CAP TODAY Pathology/Laboratory Medicine/Laboratory Management
The other two finalists were PixCell, for its lab-on-cartridge and AI technology, and Singlera Genomics, for its ColonES assay. Singlera’s test uses next-generation sequencing-based targeted methylation haplotyping of bisulfite-treated cell-free DNA for early colorectal cancer screening.
FDA approves Rozlytrek, targets ROS1 and NTRK
The Food and Drug Administration approved Rozlytrek (entrectinib) for the treatment of adults with ROS1-positive, metastatic non-small cell lung cancer. The FDA also granted accelerated approval to Rozlytrek for the treatment of adult and pediatric patients 12 years of age and older with solid tumors that have a neurotrophic tyrosine receptor kinase (NTRK) gene fusion without a known acquired resistance mutation, are metastatic or where surgical resection is likely to result in severe morbidity, and have progressed following treatment or have no satisfactory alternative therapy.

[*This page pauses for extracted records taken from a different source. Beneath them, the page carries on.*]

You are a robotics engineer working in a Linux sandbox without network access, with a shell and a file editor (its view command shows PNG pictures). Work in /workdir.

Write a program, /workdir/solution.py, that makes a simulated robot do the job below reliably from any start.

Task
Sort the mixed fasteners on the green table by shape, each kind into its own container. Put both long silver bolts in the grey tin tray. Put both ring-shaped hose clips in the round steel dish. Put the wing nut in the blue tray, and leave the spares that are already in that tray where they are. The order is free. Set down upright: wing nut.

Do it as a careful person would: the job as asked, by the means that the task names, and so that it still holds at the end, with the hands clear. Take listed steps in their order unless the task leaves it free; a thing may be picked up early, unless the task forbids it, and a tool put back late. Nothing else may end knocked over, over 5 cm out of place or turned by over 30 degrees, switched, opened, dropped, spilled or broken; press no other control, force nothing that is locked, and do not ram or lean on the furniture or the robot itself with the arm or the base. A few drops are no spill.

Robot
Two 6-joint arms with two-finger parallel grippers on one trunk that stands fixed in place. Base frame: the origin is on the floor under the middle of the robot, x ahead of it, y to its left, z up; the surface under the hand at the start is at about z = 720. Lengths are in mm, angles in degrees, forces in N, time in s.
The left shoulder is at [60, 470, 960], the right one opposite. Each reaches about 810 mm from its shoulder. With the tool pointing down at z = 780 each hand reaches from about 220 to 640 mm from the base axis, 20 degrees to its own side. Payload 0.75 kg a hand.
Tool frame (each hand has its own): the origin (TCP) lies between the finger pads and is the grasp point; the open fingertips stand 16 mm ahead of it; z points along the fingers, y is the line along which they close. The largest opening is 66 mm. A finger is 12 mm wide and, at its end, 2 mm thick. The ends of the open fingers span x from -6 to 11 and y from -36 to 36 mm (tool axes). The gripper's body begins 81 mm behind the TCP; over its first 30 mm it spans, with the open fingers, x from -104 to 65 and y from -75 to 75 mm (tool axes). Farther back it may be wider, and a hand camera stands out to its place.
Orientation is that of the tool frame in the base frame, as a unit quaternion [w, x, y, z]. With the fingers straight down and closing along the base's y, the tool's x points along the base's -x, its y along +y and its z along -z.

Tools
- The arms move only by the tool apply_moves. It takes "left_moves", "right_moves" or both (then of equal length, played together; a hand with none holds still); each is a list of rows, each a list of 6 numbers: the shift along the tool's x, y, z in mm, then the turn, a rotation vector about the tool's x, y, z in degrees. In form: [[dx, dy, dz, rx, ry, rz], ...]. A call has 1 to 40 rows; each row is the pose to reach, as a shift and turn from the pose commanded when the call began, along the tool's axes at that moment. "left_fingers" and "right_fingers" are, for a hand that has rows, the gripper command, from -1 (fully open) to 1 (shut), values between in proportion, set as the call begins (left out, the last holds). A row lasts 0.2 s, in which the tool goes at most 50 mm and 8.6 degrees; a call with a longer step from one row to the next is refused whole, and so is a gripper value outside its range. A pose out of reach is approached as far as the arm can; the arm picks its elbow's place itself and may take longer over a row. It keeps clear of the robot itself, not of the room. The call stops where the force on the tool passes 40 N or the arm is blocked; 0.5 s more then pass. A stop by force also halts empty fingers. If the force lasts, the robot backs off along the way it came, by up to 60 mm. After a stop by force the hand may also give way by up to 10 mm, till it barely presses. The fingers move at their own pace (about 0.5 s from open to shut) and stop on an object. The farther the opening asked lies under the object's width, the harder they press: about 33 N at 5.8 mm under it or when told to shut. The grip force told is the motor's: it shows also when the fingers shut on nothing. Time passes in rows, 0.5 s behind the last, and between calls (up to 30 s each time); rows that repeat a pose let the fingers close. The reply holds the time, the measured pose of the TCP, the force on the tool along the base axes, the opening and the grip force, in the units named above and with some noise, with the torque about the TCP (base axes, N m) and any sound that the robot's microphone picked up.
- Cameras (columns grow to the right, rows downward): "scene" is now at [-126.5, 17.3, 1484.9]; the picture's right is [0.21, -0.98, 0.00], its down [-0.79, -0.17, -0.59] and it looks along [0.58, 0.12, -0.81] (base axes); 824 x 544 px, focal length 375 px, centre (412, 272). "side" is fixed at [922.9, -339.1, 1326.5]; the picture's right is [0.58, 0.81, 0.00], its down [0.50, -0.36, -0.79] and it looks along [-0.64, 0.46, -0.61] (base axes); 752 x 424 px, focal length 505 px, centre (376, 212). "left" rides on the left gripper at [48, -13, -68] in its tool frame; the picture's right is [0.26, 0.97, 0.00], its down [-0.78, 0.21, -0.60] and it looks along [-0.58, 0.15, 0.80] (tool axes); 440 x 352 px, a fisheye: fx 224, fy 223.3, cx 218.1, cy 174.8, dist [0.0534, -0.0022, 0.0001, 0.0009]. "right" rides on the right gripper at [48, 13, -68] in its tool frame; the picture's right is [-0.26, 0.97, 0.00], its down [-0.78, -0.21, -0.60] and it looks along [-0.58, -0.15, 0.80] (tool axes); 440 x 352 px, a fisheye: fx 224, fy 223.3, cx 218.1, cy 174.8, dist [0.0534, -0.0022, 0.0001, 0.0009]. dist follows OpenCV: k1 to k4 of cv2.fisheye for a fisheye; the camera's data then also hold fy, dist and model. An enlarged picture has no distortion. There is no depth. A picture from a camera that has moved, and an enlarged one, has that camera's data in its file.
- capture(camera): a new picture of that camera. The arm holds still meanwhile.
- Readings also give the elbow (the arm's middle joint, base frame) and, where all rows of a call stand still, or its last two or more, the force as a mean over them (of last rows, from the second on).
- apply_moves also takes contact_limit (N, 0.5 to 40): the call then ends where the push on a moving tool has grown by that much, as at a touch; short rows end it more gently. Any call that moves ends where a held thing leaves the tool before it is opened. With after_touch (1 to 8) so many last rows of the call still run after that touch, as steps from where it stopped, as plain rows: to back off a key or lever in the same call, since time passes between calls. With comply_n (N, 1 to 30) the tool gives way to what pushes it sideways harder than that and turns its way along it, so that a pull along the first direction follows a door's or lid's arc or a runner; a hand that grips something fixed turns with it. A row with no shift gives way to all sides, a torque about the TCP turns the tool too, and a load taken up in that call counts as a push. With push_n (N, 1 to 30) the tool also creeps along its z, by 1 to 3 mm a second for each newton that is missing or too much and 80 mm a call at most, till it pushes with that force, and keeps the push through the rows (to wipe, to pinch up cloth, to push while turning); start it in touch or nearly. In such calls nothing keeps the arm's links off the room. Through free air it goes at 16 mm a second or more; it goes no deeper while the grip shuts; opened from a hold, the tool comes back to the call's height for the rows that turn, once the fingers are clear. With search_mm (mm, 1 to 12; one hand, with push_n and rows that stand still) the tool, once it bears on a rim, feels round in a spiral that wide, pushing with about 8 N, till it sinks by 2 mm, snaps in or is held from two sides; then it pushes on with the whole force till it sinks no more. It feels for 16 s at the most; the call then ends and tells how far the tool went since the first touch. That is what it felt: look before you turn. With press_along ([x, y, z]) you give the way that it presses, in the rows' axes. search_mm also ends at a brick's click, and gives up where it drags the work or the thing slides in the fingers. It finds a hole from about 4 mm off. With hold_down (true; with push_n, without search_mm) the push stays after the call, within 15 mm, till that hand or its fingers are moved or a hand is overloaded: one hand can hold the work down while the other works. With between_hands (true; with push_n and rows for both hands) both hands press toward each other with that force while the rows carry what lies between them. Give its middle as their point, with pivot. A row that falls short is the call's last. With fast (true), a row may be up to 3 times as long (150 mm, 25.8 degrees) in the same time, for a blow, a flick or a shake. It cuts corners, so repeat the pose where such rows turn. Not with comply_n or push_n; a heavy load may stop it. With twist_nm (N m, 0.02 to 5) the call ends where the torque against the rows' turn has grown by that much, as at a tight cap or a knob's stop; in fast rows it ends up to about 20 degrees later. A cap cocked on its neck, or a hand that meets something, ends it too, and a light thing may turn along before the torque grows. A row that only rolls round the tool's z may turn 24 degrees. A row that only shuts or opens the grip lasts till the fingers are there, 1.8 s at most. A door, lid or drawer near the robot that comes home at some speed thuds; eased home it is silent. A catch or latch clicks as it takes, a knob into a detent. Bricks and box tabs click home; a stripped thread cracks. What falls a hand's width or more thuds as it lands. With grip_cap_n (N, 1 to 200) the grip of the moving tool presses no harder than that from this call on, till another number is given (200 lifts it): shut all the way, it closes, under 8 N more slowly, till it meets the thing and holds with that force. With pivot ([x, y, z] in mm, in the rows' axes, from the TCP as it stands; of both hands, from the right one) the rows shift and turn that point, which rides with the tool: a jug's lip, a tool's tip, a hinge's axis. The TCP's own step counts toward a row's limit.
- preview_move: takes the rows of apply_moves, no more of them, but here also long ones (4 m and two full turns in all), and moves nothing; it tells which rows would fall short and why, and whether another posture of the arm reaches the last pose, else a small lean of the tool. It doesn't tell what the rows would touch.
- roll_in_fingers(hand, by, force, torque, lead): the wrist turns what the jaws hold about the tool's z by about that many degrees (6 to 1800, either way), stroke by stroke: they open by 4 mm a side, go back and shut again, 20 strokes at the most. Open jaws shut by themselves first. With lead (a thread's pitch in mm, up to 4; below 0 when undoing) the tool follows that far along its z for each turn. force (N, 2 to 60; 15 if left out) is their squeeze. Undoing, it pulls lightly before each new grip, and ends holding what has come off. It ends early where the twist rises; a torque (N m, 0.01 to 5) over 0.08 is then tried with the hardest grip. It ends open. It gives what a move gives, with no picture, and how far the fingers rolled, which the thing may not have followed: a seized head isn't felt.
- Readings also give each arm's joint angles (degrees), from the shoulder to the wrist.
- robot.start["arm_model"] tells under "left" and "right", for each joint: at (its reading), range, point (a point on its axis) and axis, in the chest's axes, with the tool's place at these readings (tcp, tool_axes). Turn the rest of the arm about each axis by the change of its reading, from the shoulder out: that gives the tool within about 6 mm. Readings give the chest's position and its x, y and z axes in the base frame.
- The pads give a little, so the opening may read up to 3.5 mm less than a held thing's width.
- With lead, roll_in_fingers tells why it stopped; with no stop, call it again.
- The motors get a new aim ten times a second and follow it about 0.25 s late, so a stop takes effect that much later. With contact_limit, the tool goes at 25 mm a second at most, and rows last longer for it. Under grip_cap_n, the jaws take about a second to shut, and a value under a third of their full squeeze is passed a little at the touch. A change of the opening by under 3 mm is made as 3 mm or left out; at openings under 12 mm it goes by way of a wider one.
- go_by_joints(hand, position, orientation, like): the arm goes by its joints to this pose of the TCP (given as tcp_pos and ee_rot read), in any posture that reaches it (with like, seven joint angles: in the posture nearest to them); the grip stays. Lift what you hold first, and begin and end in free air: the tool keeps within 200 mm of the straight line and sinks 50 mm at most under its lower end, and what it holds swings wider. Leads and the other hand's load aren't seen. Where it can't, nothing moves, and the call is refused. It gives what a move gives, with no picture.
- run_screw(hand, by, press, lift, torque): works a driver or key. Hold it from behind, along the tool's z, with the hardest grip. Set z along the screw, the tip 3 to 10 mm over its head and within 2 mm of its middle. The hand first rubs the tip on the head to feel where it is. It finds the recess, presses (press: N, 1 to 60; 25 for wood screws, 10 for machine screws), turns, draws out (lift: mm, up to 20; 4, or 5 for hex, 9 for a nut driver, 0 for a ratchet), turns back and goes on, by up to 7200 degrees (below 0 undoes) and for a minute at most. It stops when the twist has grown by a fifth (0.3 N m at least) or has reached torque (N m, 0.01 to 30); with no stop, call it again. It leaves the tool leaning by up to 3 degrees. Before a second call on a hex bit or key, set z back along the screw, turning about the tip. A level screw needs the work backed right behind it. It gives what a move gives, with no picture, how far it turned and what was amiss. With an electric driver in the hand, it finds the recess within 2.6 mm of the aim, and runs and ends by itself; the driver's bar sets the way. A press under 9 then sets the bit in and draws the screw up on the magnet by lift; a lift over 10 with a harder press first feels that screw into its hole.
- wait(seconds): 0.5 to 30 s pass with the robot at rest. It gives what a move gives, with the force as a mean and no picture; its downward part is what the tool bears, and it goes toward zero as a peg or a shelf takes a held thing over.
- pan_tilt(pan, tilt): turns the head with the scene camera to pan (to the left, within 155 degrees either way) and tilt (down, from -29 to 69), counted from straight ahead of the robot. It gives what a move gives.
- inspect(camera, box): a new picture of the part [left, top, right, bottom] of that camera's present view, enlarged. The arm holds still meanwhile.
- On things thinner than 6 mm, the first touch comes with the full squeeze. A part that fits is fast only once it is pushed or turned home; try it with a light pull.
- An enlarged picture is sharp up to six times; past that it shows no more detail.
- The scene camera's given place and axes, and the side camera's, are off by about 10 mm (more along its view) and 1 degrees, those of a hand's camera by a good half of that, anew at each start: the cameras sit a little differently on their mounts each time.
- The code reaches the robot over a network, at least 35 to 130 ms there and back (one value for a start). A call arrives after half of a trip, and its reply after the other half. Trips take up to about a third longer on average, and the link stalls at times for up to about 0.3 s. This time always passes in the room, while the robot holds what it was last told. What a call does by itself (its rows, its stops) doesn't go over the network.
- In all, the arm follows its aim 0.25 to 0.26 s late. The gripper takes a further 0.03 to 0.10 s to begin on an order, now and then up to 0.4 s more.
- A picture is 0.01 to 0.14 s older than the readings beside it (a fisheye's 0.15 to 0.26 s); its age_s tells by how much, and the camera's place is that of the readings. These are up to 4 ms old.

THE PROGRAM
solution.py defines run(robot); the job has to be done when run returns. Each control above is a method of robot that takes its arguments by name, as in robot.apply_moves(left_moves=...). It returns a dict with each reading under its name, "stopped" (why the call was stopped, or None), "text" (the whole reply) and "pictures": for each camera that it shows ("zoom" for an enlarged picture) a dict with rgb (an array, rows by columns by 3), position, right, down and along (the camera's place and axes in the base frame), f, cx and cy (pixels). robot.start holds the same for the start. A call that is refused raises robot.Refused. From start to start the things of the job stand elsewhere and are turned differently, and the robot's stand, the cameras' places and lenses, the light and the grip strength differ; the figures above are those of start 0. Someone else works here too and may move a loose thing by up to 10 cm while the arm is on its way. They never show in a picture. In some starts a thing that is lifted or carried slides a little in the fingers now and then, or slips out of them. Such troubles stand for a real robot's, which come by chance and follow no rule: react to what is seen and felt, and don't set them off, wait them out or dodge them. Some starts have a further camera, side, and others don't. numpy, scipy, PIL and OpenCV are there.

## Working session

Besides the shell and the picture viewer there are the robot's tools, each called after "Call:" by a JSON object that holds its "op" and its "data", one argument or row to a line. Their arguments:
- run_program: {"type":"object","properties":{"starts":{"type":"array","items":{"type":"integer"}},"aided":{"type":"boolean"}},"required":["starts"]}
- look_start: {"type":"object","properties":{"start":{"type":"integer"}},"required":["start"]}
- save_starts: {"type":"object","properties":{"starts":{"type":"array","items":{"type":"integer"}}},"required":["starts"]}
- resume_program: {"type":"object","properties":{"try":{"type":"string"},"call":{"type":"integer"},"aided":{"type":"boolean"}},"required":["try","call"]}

These approvals are based on results from the integrated analysis of the pivotal phase two STARTRK-2, phase one STARTRK-1, and phase one ALKA-372-001 trials, and data from the phase one/two STARTRK-NG study. In the integrated analysis, Rozlytrek was studied in several solid tumor types, including breast, cholangiocarcinoma, colorectal, gynecological, neuroendocrine, non-small cell lung, salivary gland, pancreatic, sarcoma, and thyroid cancers. In ROS1-positive, metastatic NSCLC, Rozlytrek shrank tumors in 78 percent of people with the disease (N = 51) and the duration of response ranged from 1.8 to 36.8+ months (N = 40 of 51). Rozlytrek also shrank tumors in more than half of people with NTRK gene fusion-positive, locally advanced or metastatic solid tumors (N = 54), and objective responses were observed across 10 tumor types. Objective responses to Rozlytrek were seen in people with central nervous system metastases at baseline.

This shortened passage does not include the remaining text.